First, it was a platoon sergeant coming on to Swift, then nineteen and a lowly specialist in a military police unit. The sergeant was four ranks above her. She reported him to the equal opportunity officer, but the complaint went nowhere. That was in Kuwait.
In Iraq, things got worse. Her squad leader, another sergeant, started behaving toward her in a proprietary way, warning her away from the company of other soldiers. One night, he hit on her. She didn't like him, but she didn't think she had much of a choice.

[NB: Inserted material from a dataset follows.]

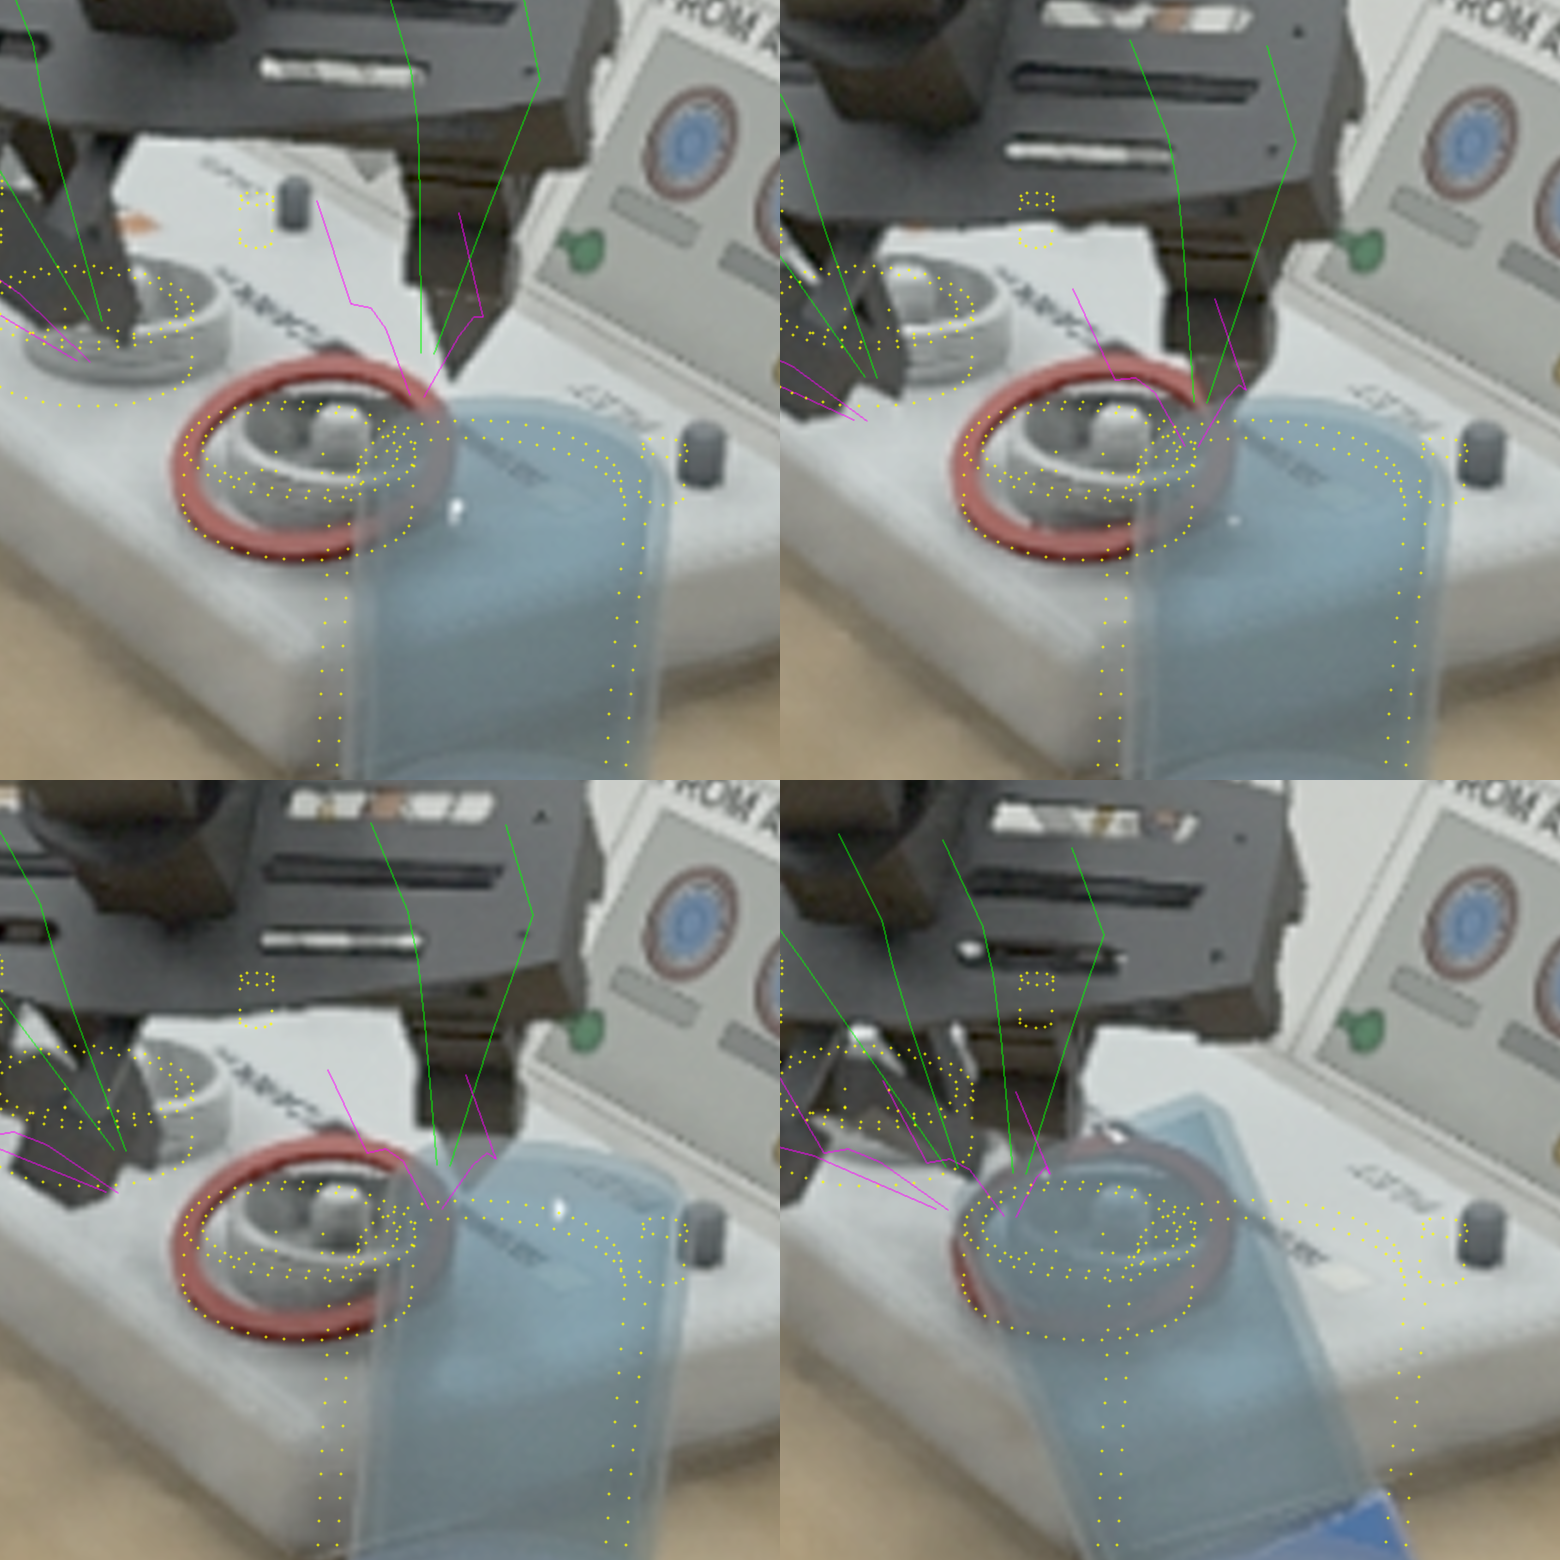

"[He] literally singled me out to be the person that he was going to have sex with during the deployment," Swift told Amy Goodman of Democracy Now! "And, you know, I did. I was nineteen. I fell for it, and for months I was like his little sex slave, I guess. It was disgusting and it was horrible, and I didn't know what to do."
The term for this all-too-common phenomenon is command rape, because the victim agrees to sexual relations out of fear of retribution by a superior officer. After Swift broke it off, the squad leader punished her with write-ups, humiliations, and special workouts for minor infractions. He was finally rotated out, to Swift's relief.
Once stateside, there was a final episode. A sergeant told Swift she was to report for duty "on [his] bed, naked." This time, when Swift notified her superiors, the man was reprimanded and reassigned.
But it is Swift who is awaiting court-martial in early January for going AWOL last year.
Her mother, Sara Rich, angry and worried about her daughter's declining mental health, told The Progressive: "They allowed her to be sexually used and abused. They're just going to throw her away."